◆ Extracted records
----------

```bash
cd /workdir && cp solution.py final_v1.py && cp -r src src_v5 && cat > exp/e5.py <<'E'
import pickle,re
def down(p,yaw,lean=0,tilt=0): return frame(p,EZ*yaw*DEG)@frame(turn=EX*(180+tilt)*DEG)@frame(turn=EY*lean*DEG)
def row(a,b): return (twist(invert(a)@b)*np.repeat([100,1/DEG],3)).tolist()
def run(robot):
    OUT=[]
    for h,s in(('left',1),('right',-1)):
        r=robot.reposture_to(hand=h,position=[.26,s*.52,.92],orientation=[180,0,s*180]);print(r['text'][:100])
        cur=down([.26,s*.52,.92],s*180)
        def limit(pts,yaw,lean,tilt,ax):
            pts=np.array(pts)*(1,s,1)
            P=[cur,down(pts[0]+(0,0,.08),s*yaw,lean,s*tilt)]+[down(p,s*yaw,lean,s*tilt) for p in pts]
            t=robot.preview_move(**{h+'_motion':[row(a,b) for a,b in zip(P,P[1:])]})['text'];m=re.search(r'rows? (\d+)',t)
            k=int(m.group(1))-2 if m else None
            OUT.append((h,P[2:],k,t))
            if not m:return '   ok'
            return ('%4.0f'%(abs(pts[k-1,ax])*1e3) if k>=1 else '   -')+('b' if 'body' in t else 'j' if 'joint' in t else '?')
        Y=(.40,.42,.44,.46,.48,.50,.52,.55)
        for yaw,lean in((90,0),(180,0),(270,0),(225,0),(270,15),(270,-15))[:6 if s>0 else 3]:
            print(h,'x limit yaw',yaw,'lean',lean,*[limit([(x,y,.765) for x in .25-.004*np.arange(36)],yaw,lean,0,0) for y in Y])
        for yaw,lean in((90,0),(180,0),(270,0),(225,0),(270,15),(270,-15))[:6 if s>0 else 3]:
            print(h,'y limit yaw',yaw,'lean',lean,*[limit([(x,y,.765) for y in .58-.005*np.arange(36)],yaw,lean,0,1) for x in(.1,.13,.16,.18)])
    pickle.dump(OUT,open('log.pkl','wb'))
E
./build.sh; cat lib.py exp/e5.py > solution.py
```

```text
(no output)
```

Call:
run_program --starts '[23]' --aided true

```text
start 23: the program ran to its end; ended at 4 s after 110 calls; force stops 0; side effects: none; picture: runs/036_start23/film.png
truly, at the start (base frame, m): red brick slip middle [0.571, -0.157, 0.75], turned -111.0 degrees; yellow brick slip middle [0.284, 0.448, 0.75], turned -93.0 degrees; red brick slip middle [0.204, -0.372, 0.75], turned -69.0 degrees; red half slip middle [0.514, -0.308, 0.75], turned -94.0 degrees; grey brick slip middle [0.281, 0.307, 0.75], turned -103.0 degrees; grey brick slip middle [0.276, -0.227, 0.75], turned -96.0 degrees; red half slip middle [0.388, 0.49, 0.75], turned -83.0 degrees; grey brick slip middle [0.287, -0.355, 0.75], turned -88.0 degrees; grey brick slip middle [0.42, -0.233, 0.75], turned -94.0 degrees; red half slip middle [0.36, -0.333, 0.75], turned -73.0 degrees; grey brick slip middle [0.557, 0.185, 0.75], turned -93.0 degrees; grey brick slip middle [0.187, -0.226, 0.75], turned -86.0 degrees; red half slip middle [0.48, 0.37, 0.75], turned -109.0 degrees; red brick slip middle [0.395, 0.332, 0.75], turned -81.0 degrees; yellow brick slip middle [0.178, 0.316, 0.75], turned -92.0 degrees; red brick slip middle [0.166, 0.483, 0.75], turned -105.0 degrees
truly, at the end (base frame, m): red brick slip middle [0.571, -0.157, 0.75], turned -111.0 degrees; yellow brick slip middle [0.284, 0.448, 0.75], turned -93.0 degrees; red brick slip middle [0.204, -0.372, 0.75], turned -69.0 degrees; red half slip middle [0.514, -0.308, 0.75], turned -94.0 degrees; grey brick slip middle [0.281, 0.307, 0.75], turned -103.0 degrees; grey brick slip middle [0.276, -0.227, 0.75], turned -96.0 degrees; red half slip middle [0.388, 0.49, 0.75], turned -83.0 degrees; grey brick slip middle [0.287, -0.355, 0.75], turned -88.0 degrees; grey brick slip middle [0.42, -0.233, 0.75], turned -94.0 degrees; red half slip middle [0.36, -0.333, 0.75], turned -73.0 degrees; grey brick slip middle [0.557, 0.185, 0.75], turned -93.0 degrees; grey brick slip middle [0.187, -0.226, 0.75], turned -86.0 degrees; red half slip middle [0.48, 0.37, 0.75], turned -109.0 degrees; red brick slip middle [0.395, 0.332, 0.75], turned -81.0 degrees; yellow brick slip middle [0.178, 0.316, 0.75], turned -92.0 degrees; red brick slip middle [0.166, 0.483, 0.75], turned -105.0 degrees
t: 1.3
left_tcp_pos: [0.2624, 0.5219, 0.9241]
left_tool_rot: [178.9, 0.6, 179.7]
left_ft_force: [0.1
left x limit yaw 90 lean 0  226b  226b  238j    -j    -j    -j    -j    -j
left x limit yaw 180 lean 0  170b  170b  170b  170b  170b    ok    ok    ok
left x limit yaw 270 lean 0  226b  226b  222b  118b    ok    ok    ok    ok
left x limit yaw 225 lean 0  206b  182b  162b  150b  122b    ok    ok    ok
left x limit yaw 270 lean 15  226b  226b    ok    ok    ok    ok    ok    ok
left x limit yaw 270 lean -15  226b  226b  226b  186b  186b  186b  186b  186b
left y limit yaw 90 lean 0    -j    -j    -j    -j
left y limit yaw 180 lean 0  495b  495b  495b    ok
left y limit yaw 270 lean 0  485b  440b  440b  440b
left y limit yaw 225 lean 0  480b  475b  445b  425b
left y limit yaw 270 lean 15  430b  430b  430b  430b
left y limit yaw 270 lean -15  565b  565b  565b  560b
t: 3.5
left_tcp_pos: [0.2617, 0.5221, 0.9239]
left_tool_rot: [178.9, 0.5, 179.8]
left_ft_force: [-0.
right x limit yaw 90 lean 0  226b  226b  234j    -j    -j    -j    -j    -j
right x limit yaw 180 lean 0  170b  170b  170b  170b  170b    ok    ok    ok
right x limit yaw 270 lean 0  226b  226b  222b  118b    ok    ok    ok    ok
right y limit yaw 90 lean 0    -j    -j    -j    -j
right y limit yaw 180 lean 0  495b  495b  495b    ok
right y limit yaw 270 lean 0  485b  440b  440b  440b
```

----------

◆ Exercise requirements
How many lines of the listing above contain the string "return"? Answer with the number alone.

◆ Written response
4